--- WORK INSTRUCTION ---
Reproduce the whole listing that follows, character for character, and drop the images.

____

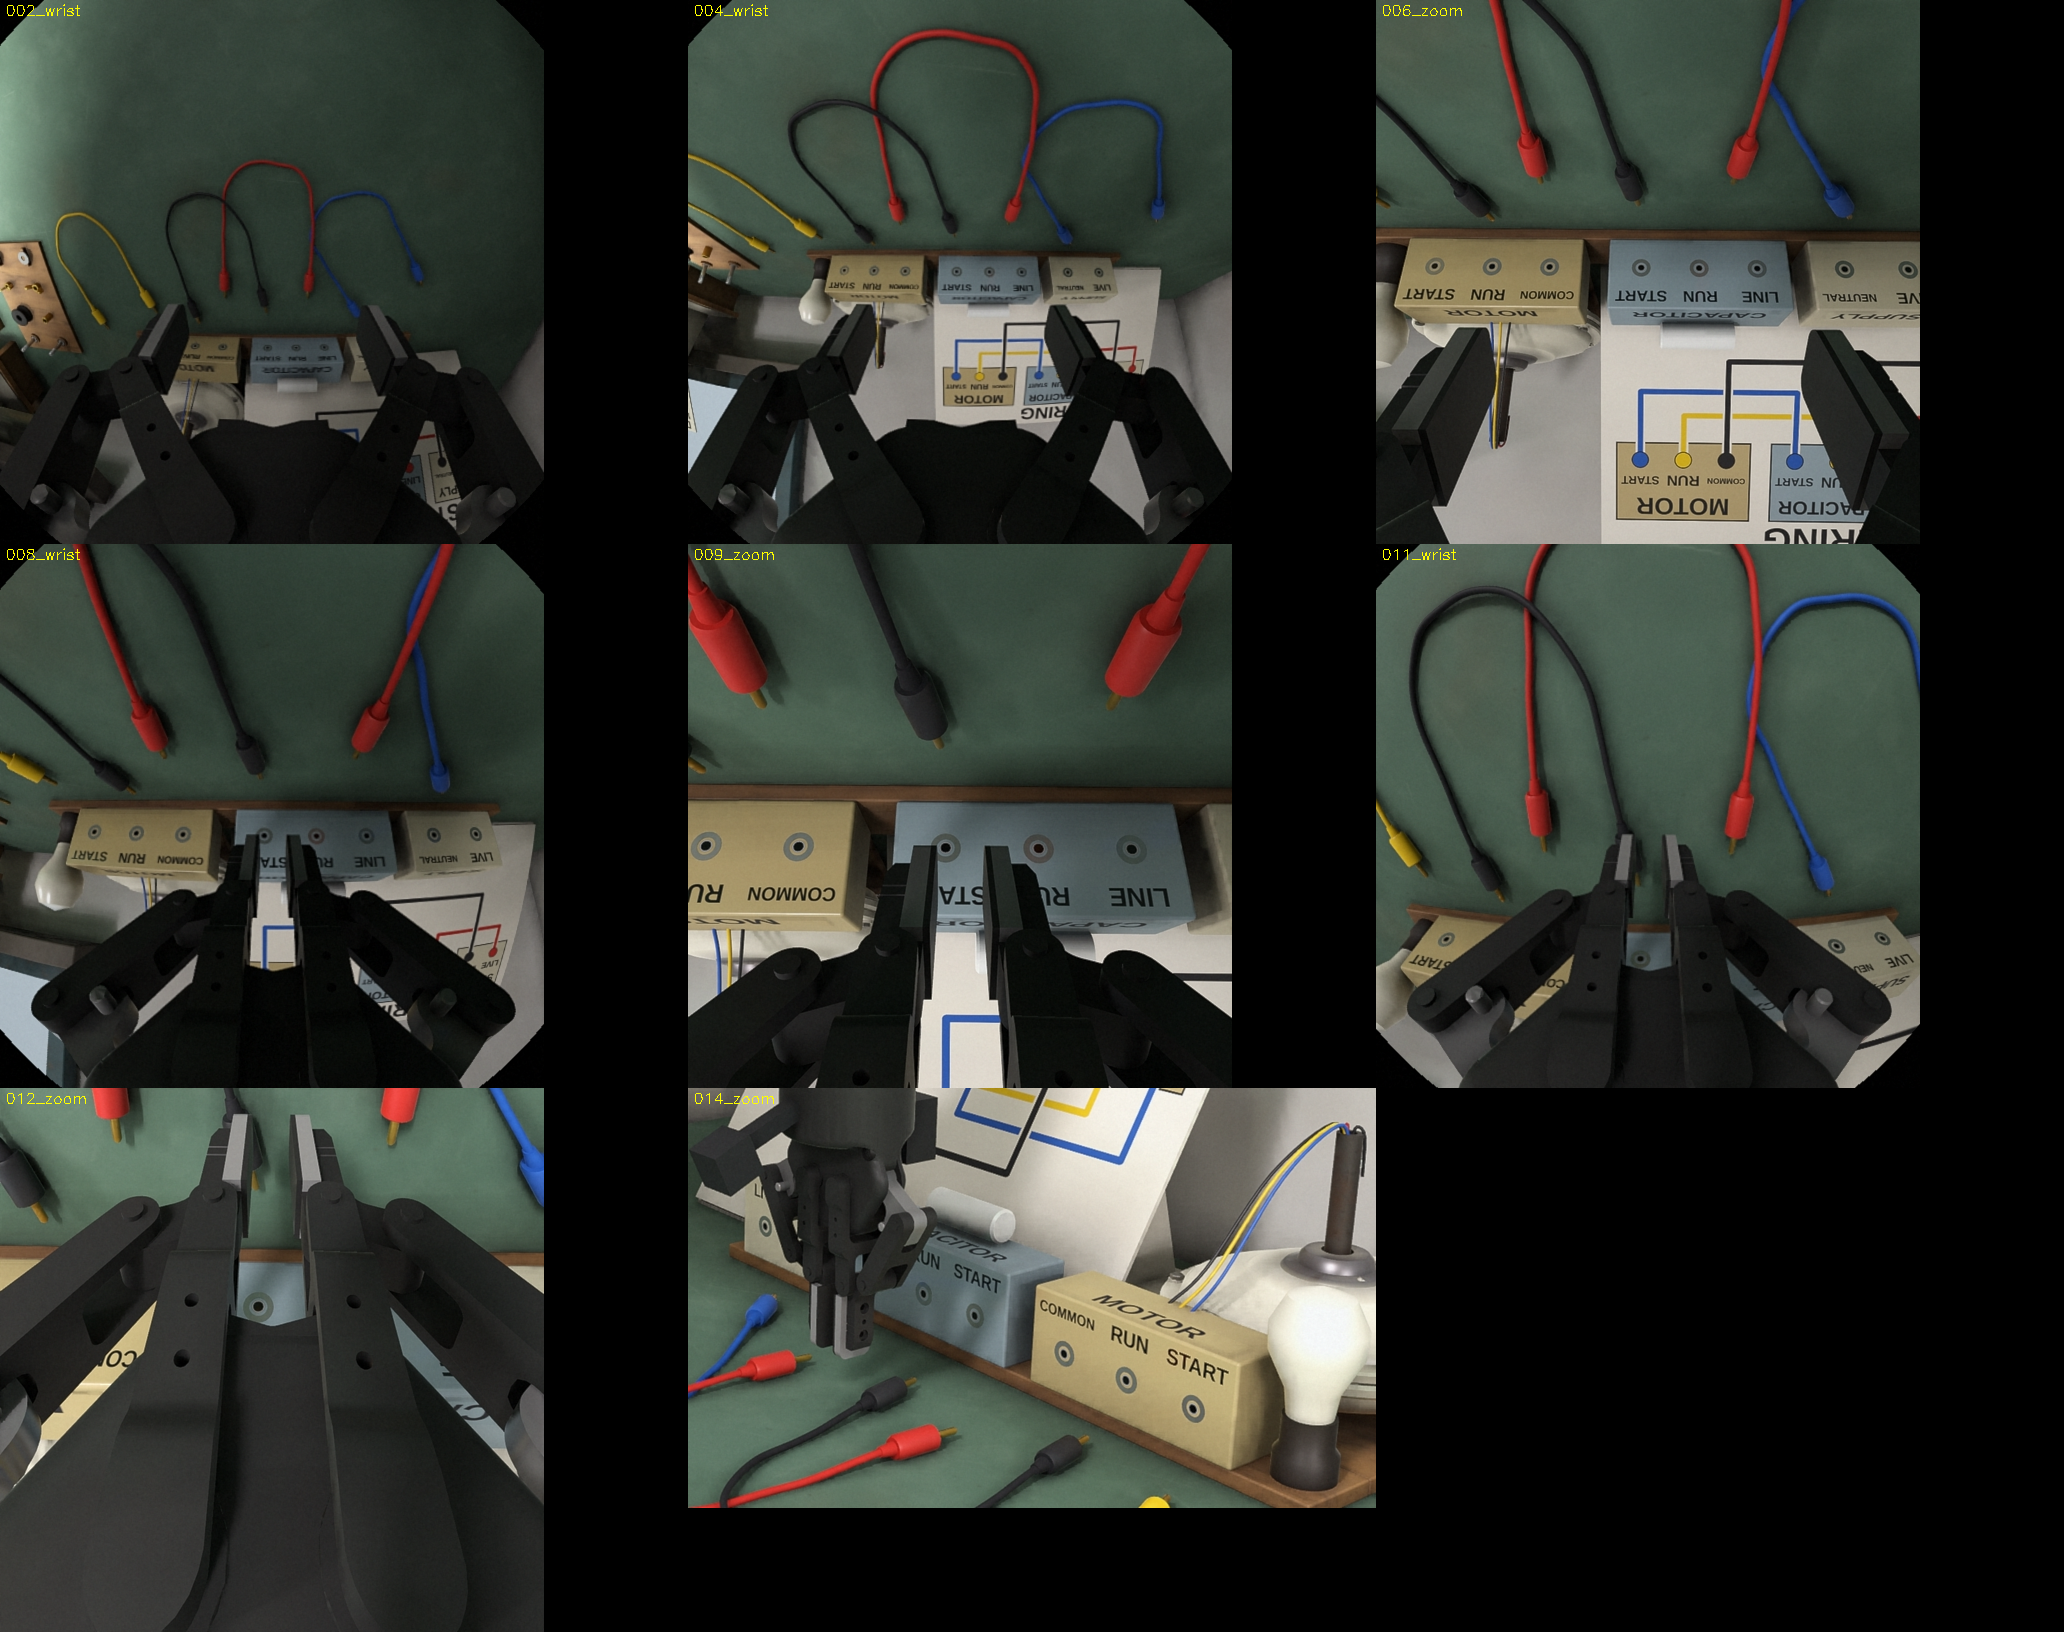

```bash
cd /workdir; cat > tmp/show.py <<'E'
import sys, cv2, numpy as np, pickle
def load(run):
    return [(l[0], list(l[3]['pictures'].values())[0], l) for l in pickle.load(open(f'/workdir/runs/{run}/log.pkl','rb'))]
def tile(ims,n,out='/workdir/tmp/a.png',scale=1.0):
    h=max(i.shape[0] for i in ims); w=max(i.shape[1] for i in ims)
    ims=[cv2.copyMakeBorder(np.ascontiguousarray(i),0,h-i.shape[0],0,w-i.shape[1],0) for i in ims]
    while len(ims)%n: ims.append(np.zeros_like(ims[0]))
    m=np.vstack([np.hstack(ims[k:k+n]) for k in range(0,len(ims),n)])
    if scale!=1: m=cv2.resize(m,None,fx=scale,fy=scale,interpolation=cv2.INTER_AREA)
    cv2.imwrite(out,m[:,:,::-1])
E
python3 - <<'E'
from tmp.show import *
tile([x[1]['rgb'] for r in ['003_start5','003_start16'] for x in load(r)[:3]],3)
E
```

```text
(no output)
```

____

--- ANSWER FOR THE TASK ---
```bash
cd /workdir; cat > tmp/show.py <<'E'
import sys, cv2, numpy as np, pickle
def load(run):
    return [(l[0], list(l[3]['pictures'].values())[0], l) for l in pickle.load(open(f'/workdir/runs/{run}/log.pkl','rb'))]
def tile(ims,n,out='/workdir/tmp/a.png',scale=1.0):
    h=max(i.shape[0] for i in ims); w=max(i.shape[1] for i in ims)
    ims=[cv2.copyMakeBorder(np.ascontiguousarray(i),0,h-i.shape[0],0,w-i.shape[1],0) for i in ims]
    while len(ims)%n: ims.append(np.zeros_like(ims[0]))
    m=np.vstack([np.hstack(ims[k:k+n]) for k in range(0,len(ims),n)])
    if scale!=1: m=cv2.resize(m,None,fx=scale,fy=scale,interpolation=cv2.INTER_AREA)
    cv2.imwrite(out,m[:,:,::-1])
E
python3 - <<'E'
from tmp.show import *
tile([x[1]['rgb'] for r in ['003_start5','003_start16'] for x in load(r)[:3]],3)
E
```

```text
(no output)
```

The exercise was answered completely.